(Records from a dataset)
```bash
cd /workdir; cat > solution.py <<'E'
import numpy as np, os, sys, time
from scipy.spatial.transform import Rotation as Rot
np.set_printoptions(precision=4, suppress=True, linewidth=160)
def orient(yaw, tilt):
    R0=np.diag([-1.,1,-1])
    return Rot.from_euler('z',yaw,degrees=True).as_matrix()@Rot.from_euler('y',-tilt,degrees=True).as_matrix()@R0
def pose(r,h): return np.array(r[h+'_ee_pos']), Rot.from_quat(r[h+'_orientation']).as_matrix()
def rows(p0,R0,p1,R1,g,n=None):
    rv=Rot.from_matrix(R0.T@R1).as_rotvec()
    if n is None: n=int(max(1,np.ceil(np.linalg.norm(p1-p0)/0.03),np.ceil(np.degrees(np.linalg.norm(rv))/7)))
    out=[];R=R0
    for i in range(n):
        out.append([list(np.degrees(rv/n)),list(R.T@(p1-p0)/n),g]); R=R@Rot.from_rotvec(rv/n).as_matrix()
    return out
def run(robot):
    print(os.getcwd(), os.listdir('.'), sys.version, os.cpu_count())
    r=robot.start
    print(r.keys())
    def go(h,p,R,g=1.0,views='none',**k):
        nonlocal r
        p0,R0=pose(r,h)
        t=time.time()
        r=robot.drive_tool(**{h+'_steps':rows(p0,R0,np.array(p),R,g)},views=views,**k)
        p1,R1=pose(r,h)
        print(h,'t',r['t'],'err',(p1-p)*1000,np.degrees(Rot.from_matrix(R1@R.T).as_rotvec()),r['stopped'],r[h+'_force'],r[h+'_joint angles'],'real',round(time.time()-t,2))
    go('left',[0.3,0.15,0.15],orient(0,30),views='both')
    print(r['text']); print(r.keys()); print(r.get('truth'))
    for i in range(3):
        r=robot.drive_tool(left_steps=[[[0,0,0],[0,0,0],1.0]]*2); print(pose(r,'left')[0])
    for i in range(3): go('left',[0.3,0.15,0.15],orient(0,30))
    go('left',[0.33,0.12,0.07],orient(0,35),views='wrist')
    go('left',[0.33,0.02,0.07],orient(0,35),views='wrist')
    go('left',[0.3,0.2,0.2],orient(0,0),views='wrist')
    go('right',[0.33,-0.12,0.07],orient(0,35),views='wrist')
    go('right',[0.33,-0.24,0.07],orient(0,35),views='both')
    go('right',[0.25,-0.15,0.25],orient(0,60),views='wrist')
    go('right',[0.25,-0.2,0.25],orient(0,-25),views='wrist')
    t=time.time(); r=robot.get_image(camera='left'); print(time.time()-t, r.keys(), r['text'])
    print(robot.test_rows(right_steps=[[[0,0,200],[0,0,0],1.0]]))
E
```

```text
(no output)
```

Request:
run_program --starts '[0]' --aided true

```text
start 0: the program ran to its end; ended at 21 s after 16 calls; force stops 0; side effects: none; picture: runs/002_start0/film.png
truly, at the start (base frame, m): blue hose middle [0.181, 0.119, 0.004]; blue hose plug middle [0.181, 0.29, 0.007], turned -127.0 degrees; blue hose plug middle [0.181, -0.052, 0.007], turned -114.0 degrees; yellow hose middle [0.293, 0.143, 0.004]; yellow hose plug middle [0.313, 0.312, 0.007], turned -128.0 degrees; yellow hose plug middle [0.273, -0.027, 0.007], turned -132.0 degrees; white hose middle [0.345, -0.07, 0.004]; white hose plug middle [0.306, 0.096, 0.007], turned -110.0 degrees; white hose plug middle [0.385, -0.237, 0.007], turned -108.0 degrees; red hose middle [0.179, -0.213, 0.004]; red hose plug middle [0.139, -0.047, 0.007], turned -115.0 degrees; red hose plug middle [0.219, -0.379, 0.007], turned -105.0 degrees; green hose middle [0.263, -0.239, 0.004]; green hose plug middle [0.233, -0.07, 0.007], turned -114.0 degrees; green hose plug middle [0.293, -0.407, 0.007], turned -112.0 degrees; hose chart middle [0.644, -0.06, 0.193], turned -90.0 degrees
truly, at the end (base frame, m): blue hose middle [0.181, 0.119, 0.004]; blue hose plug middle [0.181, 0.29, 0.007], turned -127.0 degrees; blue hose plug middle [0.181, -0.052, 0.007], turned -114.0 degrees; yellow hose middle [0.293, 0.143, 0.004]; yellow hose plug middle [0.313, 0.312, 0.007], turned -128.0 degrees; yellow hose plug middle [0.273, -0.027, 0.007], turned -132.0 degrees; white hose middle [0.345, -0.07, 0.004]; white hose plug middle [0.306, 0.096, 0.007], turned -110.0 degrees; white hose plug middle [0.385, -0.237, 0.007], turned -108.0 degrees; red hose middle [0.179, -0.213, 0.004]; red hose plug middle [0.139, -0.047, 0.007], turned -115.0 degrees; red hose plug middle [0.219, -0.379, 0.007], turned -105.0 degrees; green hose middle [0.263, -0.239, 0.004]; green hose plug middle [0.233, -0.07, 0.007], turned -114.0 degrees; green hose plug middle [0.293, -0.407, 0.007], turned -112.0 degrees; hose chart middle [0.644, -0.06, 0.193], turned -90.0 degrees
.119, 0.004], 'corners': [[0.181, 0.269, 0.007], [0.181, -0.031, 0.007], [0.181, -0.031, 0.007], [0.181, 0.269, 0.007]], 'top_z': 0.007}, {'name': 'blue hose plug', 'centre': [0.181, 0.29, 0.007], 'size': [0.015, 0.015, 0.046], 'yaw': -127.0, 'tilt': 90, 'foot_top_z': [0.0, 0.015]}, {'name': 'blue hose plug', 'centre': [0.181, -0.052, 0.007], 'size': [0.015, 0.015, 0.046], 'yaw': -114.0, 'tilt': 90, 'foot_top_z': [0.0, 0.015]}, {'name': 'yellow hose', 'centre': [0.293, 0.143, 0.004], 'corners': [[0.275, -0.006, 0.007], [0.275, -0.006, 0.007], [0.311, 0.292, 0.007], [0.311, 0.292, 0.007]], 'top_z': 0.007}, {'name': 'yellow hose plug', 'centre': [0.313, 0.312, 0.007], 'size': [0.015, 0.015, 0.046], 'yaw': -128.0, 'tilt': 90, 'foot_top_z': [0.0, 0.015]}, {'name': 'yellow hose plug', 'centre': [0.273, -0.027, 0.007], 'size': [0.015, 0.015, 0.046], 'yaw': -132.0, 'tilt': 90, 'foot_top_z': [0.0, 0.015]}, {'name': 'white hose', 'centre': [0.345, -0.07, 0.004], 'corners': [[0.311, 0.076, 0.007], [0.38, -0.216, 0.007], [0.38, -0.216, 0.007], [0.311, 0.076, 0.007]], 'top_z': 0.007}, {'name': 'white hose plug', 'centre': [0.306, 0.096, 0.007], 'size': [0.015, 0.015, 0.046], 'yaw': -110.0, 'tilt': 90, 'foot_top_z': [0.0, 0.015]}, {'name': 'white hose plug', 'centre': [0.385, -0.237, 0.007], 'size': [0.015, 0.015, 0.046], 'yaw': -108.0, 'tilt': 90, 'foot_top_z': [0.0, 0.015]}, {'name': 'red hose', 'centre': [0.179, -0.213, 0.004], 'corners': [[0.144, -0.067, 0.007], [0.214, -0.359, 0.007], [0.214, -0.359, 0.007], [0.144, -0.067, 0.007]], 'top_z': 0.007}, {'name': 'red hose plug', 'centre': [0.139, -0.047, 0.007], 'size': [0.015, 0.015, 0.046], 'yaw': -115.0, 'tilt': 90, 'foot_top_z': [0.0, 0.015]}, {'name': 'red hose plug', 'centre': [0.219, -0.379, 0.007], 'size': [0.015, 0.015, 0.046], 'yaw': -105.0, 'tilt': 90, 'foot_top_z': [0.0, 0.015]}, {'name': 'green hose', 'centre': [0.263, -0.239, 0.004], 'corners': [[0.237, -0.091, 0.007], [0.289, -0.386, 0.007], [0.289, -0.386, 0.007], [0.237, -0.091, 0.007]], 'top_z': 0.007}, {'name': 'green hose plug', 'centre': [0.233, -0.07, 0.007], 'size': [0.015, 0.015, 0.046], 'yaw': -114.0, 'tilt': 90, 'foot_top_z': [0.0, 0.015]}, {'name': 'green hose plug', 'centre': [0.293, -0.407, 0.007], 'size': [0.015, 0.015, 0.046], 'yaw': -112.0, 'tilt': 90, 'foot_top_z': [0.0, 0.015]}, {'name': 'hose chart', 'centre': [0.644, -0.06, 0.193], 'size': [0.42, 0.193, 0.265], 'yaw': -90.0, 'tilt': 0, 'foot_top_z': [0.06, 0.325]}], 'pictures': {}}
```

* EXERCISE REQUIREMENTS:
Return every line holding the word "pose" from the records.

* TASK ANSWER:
def pose(r,h): return np.array(r[h+'_ee_pos']), Rot.from_quat(r[h+'_orientation']).as_matrix()
        p0,R0=pose(r,h)
        p1,R1=pose(r,h)
        r=robot.drive_tool(left_steps=[[[0,0,0],[0,0,0],1.0]]*2); print(pose(r,'left')[0])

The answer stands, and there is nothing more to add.